Mutexes are a technique for concurrency management. They are called Mutex because of their MUTual EXclusion property (Only one thread can be doing work at a given time).
Mutexes are used to prevent race conditions on shared data between threads. Lets look at a stack backed by an array. At some point it could look like this:
If we want to insert a value on this stack we need to follow these steps:
1 – Get the index of the head
2 – Increment the index of the head by one
3 – Save a value in the head
If two threads need to insert a value into this stack at the same time, one of the inserted values could get lost:
In the image above, one thread is trying to push 7 to the stack, while another thread is trying to push 4. The end result is that only one of the values is inserted (we don’t know which one), and the other is lost.
How do Mutexes work?
When a thread is about to enter a critical section (Do something that can cause race conditions), it needs to grab a lock of the Mutex. Only one thread can hold the lock at a time. If two threads try to grab the lock at the same time, only one will get it and the other will wait until the other thread releases it before proceeding.

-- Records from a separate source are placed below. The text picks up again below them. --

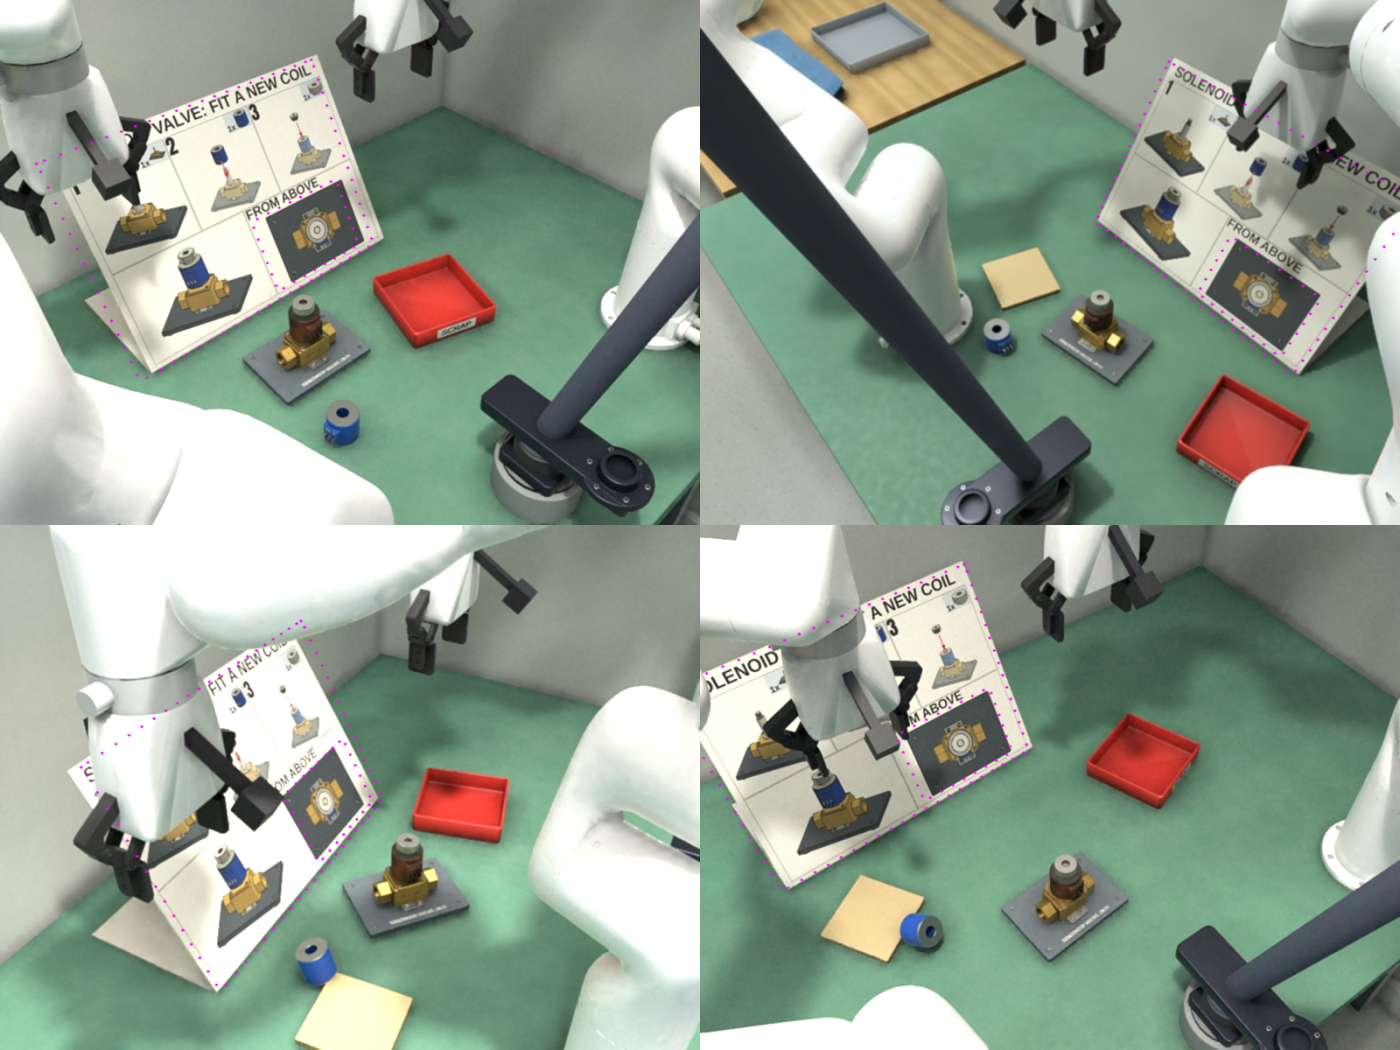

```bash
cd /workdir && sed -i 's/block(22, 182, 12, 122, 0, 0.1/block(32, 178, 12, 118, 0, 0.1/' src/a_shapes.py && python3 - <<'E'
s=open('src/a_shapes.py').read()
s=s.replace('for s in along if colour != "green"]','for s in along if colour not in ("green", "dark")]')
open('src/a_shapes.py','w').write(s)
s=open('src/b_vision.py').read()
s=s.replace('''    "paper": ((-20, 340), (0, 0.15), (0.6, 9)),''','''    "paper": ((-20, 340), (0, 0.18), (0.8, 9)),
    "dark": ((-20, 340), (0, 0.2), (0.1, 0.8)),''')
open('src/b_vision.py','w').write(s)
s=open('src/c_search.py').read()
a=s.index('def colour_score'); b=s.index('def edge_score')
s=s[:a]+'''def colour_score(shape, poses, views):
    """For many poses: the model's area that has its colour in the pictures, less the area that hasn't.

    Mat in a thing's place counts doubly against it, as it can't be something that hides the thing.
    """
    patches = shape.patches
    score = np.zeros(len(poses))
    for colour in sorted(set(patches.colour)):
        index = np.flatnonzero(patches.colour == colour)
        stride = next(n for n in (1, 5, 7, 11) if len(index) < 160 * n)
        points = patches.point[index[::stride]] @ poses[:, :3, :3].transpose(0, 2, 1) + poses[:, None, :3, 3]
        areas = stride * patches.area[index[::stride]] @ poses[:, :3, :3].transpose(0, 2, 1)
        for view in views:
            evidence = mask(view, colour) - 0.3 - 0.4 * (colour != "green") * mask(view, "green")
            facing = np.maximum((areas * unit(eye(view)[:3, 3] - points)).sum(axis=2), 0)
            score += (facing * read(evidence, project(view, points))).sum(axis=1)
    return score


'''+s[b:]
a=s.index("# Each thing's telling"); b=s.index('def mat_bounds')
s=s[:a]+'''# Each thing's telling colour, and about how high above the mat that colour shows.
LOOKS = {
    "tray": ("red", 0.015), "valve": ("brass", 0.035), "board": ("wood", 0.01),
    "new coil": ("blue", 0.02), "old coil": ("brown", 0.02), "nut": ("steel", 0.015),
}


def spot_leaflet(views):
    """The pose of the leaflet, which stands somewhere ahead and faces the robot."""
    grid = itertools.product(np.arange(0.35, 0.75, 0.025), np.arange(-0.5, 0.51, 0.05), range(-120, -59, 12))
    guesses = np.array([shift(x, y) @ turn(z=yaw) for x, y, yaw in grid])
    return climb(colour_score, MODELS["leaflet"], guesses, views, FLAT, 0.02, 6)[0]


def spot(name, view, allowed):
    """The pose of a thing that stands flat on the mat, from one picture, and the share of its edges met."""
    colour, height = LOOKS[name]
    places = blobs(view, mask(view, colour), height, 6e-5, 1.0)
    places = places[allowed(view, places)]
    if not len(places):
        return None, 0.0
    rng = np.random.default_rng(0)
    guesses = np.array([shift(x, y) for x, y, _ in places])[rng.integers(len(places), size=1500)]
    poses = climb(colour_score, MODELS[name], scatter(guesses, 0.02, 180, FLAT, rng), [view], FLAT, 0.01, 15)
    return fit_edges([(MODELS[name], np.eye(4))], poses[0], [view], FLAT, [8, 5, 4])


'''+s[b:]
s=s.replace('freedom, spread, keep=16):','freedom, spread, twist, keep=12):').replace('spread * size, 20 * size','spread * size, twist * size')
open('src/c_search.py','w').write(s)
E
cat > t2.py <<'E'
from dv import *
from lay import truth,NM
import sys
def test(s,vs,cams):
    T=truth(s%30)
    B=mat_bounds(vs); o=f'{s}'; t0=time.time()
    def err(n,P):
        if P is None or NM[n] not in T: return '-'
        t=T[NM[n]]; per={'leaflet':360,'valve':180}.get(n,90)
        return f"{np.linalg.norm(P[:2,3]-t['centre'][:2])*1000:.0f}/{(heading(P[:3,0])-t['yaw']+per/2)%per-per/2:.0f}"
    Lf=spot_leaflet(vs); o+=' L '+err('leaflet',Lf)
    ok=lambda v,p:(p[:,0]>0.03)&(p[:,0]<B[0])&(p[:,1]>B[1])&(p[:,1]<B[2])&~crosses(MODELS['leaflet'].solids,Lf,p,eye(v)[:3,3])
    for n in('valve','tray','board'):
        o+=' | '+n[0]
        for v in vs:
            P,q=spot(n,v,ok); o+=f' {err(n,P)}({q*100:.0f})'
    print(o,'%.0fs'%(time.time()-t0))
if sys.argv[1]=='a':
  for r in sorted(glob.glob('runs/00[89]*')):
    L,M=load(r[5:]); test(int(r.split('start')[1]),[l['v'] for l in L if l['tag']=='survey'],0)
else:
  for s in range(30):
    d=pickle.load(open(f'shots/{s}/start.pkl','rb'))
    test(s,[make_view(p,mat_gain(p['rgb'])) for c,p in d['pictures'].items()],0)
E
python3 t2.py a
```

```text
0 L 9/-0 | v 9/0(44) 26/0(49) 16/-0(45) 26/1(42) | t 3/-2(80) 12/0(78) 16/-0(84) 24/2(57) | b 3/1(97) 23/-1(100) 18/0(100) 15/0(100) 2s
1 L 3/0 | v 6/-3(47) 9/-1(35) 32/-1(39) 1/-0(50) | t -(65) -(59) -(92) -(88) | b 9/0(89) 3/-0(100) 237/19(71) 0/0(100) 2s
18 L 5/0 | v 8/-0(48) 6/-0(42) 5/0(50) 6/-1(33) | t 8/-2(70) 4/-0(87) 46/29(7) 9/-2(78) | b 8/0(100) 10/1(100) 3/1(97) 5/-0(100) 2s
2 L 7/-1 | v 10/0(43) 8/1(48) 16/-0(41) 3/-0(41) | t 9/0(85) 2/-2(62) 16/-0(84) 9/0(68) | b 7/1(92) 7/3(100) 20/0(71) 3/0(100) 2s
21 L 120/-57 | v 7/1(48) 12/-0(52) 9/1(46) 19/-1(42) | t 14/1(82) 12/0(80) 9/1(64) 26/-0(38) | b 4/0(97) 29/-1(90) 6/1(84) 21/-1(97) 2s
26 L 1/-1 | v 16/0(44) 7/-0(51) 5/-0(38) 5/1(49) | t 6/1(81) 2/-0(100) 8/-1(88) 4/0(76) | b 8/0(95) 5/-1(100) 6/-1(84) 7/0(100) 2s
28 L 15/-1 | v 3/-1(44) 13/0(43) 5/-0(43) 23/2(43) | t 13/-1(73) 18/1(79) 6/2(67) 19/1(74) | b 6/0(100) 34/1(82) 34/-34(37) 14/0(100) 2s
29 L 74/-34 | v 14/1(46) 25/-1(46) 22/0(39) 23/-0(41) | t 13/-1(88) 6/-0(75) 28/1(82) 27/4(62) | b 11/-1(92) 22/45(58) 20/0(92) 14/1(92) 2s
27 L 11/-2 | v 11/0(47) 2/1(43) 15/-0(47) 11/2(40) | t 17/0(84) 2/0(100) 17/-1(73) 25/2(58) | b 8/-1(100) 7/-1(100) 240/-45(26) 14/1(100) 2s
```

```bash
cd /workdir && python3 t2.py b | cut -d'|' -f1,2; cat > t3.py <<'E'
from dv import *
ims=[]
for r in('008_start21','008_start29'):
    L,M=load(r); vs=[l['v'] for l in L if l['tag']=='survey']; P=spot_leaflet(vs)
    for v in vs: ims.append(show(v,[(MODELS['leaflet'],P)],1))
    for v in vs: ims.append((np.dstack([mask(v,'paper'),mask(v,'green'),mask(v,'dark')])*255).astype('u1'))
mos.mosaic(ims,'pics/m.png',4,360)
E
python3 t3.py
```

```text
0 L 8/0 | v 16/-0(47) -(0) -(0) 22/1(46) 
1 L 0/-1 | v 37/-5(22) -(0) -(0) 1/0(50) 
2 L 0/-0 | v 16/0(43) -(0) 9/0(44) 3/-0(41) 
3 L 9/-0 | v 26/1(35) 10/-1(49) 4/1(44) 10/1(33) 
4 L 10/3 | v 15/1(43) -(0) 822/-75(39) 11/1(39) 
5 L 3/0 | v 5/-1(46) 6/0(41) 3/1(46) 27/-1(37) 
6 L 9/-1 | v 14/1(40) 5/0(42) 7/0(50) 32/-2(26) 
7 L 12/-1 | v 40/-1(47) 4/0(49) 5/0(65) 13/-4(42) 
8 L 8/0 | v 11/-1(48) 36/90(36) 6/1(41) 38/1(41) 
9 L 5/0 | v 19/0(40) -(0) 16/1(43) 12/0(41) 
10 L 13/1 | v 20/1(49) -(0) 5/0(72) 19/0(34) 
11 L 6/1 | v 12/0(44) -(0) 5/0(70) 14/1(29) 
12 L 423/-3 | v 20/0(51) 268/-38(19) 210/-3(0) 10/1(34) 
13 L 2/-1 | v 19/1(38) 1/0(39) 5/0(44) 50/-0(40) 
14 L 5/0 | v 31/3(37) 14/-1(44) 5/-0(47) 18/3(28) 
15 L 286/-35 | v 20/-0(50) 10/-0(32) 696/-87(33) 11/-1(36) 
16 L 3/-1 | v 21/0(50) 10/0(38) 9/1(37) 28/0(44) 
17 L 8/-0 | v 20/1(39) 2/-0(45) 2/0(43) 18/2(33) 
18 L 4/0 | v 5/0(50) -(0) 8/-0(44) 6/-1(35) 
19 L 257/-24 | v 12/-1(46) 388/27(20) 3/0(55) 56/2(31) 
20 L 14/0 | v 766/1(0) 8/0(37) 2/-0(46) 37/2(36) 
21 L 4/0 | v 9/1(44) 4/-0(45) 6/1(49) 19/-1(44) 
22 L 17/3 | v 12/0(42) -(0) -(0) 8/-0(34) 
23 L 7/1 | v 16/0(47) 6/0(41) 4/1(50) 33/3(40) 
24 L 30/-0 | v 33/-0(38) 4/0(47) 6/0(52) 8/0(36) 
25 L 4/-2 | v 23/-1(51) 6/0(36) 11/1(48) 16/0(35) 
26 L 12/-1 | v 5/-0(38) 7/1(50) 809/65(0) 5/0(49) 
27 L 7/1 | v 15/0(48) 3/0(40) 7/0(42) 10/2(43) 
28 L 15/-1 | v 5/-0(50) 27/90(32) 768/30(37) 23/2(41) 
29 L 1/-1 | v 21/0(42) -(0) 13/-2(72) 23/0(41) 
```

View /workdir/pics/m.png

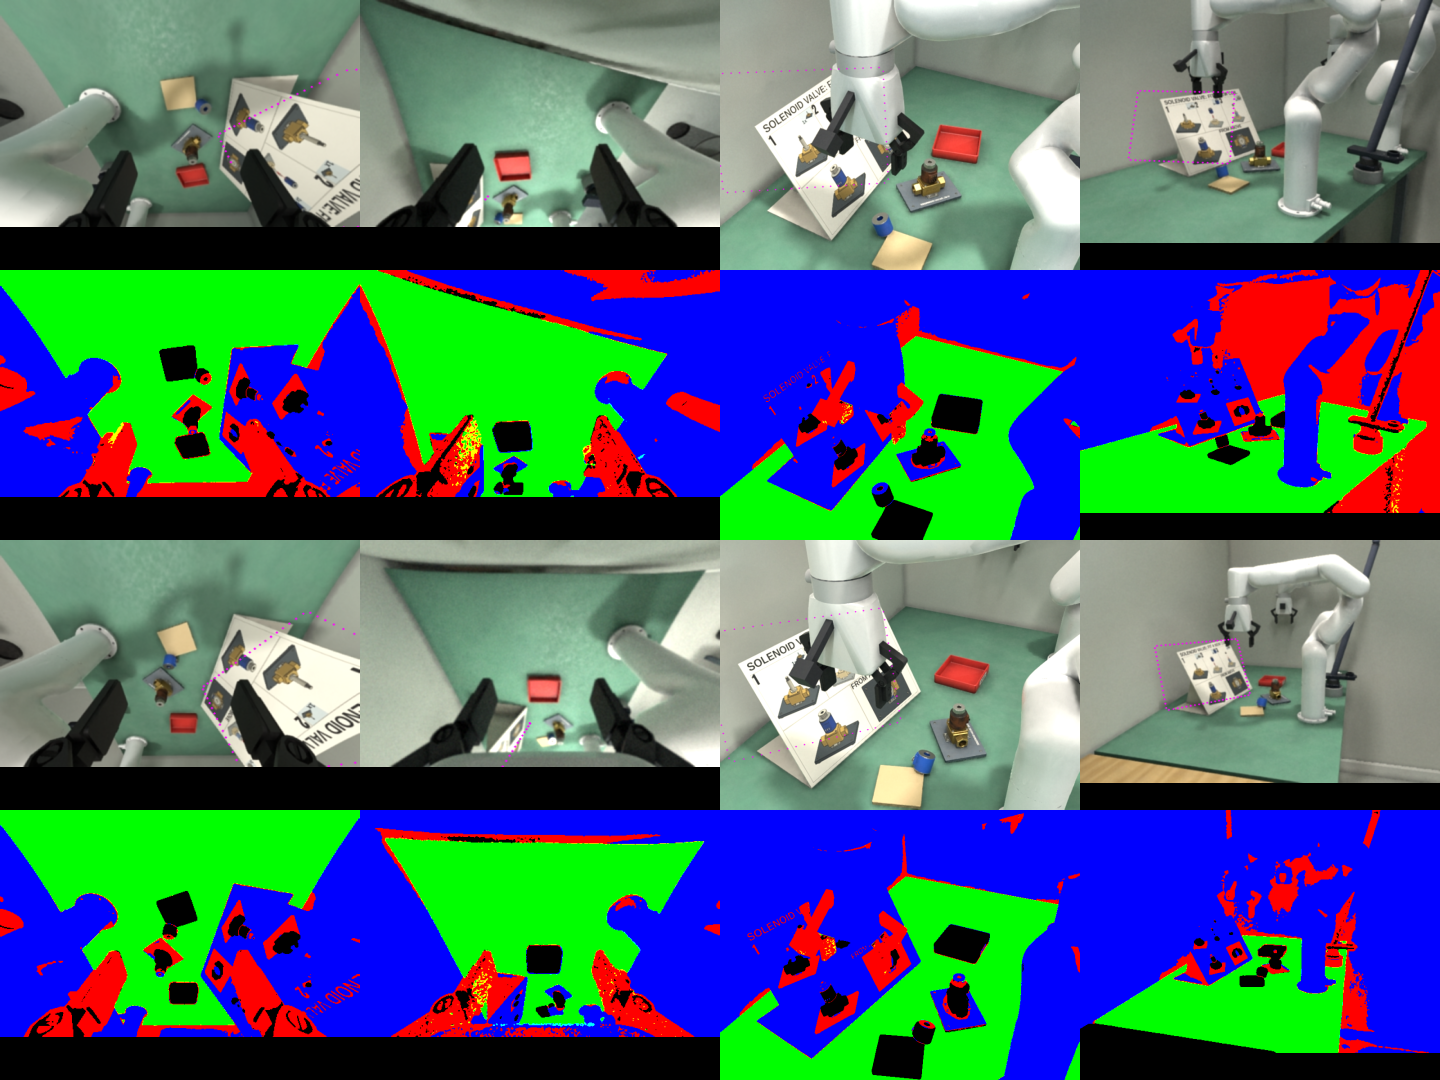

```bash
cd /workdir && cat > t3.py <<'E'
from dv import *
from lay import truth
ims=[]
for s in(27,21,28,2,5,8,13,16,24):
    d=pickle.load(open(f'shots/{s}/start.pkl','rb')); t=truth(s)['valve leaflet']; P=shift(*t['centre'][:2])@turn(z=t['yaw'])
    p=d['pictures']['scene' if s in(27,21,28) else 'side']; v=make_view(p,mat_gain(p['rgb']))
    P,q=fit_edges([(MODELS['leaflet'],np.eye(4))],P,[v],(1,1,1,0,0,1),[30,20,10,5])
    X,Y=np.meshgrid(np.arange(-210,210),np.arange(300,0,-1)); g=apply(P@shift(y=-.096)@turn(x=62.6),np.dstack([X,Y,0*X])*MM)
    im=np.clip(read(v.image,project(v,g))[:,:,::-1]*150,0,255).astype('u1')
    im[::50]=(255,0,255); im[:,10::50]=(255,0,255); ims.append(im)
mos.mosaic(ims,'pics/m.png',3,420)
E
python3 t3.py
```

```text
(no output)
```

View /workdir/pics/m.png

This solves the problem of a race condition, by making sure one operation is performed before the other.
You might be asking yourself: What about a race condition grabbing the lock?. This is avoided at the hardware level by using compare-and-swap. Basically, it can atomically check that the lock has one value (available) and then set it to unavailable. I’m not going to cover how this is done at the hardware level in this post.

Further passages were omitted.